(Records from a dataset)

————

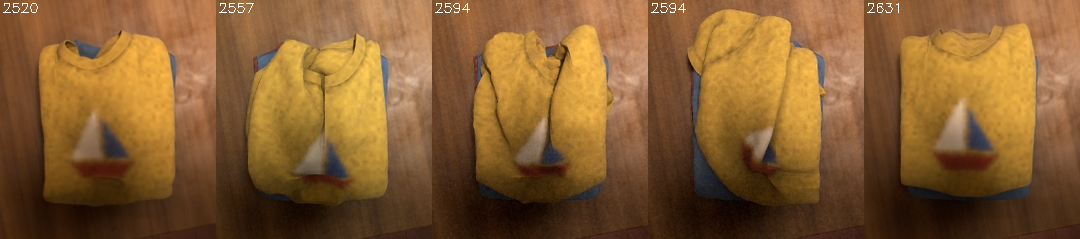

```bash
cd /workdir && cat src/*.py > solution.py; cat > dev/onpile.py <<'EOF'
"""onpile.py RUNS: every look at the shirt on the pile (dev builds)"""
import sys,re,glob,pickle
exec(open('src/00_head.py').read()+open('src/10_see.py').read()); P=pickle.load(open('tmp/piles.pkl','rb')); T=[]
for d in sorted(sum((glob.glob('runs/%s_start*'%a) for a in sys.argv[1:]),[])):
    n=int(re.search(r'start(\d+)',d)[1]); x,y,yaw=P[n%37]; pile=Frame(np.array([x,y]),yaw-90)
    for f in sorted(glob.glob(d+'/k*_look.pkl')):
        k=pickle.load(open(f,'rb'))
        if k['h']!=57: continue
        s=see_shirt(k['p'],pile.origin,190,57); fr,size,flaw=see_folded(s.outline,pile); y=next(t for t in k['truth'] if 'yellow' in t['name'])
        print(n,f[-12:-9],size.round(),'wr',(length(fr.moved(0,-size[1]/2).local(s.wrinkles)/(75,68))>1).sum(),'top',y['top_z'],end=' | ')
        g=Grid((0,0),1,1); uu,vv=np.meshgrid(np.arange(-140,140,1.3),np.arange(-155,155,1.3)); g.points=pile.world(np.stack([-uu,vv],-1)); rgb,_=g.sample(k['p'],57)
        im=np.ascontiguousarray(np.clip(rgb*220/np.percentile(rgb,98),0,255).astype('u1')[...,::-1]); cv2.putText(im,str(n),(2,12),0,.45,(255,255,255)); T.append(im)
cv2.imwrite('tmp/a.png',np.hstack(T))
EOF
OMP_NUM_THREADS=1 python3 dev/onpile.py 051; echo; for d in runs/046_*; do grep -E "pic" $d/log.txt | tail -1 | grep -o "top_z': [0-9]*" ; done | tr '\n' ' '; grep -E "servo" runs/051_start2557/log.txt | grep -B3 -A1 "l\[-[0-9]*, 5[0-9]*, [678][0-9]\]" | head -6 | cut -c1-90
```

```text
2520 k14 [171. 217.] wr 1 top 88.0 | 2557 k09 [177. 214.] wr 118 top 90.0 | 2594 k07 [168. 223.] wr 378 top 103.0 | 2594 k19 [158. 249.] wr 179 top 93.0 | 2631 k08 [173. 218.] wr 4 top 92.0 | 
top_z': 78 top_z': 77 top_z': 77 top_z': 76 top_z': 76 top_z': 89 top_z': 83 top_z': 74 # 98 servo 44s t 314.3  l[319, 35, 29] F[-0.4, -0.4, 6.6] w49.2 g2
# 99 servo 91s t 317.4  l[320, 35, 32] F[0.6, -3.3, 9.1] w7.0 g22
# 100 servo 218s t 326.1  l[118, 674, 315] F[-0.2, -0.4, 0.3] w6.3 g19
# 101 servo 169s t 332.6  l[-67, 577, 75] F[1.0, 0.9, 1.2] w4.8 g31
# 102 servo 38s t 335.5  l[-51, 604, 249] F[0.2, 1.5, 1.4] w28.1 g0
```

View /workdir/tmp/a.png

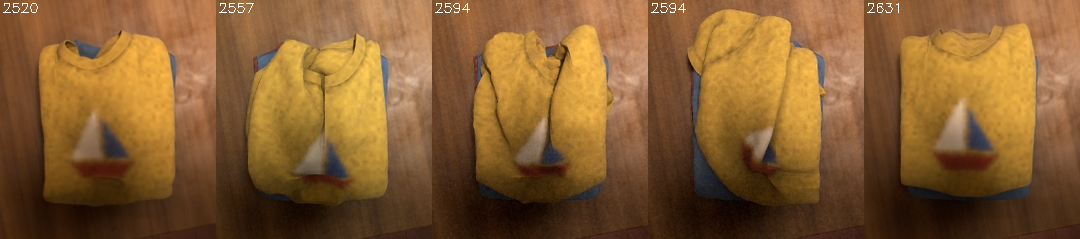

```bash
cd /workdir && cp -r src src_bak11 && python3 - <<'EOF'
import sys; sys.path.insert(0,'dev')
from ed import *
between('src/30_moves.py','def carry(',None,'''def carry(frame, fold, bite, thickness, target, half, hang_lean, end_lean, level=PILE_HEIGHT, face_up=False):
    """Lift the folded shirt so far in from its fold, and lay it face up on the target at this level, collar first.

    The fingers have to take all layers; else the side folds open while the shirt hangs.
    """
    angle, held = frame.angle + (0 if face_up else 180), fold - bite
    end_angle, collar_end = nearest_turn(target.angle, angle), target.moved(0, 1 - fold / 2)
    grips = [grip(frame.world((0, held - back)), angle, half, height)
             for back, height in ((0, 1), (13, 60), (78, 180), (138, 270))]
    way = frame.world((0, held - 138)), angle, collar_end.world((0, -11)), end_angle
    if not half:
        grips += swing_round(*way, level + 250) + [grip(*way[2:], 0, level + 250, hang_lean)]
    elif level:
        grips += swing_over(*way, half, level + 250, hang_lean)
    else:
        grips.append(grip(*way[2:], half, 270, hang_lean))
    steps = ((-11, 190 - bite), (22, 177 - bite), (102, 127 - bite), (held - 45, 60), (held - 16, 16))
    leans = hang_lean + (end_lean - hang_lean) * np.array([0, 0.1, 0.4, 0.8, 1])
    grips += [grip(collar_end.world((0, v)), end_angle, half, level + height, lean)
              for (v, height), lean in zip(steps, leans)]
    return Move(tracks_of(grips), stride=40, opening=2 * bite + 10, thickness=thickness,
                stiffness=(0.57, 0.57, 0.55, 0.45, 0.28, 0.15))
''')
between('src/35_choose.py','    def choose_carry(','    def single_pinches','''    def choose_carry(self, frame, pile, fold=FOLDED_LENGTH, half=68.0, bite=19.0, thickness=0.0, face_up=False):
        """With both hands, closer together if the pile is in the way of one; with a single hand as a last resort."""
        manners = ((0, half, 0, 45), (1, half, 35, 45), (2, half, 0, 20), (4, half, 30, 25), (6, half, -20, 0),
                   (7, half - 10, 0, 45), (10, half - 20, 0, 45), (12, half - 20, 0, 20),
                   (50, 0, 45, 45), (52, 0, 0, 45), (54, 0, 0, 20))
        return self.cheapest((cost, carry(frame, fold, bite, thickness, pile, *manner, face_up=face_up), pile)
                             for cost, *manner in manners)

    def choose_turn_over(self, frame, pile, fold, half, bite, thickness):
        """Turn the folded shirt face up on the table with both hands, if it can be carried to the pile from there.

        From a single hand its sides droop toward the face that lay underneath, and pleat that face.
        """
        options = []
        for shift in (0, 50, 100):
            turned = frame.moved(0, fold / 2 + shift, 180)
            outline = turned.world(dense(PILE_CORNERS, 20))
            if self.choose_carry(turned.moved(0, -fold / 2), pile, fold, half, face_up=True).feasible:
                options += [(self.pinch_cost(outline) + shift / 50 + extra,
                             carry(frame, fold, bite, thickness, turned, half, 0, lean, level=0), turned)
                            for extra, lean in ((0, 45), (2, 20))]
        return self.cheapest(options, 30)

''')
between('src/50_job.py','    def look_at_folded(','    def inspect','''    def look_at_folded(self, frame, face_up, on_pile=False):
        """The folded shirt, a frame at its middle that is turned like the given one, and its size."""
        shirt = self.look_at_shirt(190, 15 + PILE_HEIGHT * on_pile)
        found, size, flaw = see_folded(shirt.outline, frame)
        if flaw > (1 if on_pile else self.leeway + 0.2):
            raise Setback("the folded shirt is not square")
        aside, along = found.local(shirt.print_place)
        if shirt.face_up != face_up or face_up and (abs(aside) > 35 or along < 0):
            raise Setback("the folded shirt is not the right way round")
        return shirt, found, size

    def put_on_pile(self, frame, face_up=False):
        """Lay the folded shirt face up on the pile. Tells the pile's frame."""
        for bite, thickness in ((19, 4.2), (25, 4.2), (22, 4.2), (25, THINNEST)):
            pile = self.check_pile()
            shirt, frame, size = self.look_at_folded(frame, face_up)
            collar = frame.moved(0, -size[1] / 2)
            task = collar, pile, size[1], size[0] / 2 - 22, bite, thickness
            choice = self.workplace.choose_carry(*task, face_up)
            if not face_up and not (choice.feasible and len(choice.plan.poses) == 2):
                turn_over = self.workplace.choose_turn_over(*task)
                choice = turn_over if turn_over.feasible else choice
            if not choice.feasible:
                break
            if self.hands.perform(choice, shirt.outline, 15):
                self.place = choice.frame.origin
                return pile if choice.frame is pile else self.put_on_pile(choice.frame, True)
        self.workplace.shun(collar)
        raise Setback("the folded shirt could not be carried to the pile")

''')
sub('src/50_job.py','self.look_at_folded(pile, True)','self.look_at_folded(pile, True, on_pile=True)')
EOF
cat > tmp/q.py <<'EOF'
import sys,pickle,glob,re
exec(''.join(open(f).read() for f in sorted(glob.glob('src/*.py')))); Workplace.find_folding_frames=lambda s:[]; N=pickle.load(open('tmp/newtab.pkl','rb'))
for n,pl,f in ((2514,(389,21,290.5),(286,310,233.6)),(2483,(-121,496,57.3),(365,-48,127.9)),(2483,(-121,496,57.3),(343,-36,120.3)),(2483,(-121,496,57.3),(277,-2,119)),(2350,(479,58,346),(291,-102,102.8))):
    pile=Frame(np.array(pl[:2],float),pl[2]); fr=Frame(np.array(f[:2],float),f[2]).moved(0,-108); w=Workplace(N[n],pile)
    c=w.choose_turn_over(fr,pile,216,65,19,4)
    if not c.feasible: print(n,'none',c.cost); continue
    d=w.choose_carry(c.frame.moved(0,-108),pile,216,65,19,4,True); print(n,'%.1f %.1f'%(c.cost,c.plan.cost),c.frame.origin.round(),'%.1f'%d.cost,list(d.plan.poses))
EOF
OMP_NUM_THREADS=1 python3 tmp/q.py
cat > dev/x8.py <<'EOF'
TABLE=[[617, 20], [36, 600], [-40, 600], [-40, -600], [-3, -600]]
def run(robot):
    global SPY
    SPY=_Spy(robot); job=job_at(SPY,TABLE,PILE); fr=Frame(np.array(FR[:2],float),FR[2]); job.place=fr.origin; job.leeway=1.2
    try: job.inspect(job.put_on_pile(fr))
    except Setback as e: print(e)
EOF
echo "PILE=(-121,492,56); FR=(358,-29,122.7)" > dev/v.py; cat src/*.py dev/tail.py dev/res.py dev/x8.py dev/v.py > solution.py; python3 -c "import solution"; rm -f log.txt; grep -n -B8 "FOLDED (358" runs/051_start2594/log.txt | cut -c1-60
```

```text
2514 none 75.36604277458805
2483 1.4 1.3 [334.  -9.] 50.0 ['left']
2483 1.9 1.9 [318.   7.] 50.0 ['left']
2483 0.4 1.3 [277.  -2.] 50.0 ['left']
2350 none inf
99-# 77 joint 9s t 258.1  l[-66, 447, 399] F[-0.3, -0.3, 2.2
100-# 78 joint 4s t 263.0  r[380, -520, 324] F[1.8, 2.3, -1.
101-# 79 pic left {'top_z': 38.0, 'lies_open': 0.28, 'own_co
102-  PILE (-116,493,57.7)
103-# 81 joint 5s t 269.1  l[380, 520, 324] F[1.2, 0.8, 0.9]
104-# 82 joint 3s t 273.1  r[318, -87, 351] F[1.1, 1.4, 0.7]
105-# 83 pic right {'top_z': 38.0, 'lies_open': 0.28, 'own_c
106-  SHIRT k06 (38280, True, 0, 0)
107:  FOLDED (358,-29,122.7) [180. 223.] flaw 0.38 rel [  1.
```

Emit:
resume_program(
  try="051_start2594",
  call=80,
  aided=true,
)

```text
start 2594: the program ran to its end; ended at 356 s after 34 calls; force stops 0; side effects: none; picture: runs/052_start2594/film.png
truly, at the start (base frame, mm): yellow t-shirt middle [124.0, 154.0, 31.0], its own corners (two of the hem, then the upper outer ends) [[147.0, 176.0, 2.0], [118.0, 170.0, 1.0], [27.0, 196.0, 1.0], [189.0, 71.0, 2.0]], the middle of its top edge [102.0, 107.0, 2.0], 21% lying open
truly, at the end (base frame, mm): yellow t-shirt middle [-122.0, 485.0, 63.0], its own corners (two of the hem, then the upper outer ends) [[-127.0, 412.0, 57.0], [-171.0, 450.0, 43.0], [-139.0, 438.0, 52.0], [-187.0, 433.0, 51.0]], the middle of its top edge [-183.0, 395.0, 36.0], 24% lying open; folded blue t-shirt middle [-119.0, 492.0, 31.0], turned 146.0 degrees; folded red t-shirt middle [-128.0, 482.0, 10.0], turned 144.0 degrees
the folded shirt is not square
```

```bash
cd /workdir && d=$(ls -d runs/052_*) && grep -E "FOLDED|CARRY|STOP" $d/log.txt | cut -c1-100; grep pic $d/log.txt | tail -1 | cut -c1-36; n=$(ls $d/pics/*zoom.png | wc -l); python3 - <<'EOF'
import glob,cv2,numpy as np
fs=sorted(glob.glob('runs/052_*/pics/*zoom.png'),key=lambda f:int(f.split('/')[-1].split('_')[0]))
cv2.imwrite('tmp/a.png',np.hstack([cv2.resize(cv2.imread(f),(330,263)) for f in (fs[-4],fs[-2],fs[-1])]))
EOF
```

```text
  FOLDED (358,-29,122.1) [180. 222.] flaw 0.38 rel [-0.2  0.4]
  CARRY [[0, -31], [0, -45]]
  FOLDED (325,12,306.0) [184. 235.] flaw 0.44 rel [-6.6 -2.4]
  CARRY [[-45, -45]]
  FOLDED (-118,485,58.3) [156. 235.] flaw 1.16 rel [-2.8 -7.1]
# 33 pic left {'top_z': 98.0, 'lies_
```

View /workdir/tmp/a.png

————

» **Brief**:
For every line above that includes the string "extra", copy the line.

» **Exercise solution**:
                options += [(self.pinch_cost(outline) + shift / 50 + extra,
                            for extra, lean in ((0, 45), (2, 20))]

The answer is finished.